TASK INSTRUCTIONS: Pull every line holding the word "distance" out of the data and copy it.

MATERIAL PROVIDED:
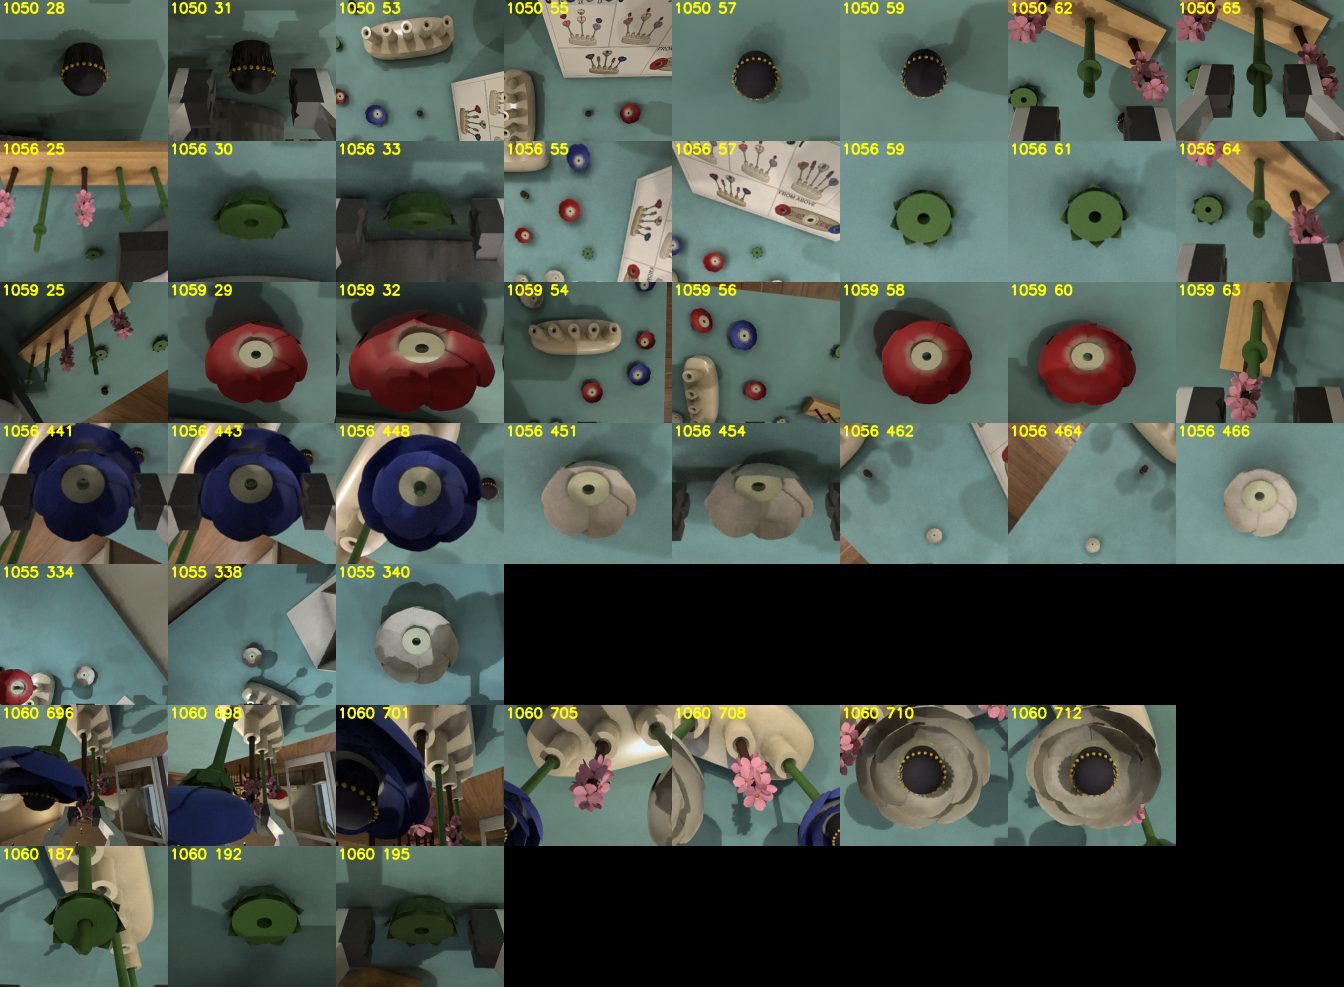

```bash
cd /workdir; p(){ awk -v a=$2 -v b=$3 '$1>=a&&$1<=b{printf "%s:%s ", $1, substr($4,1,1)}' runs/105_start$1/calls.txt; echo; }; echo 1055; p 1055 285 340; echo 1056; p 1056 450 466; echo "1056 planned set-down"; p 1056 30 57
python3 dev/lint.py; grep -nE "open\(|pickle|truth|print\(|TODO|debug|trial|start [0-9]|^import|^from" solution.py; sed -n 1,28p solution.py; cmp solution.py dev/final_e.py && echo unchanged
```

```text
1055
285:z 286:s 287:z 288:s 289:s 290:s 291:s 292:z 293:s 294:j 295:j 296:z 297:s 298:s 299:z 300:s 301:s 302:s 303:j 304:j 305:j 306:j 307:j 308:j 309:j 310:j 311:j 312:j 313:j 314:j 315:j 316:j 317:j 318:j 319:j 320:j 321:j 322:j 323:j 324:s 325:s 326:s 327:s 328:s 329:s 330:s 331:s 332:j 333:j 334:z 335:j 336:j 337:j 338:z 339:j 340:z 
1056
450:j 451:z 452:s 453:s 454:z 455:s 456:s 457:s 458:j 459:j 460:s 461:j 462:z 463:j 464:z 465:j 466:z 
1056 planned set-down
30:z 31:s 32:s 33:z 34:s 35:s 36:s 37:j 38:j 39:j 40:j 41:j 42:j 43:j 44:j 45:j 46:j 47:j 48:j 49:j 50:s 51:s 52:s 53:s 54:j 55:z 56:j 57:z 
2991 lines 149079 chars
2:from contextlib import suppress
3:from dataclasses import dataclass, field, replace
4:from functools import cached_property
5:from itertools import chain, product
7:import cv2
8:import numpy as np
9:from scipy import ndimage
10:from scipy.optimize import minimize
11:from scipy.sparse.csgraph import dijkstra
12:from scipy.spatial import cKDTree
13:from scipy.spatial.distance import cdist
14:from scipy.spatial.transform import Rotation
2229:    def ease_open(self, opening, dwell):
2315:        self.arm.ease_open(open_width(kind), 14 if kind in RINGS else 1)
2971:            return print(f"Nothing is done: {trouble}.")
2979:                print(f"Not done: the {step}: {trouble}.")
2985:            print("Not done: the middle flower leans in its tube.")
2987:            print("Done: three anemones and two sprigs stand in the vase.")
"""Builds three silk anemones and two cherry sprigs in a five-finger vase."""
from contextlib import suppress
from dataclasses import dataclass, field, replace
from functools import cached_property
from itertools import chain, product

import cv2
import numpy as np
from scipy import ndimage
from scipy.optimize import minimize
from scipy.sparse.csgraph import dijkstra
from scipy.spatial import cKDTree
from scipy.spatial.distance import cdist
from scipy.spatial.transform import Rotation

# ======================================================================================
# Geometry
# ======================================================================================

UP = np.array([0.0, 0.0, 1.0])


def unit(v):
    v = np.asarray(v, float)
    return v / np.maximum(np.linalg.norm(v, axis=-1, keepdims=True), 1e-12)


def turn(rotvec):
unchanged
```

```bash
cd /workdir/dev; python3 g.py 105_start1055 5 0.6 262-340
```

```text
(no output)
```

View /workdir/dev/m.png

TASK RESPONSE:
13:from scipy.spatial.distance import cdist
from scipy.spatial.distance import cdist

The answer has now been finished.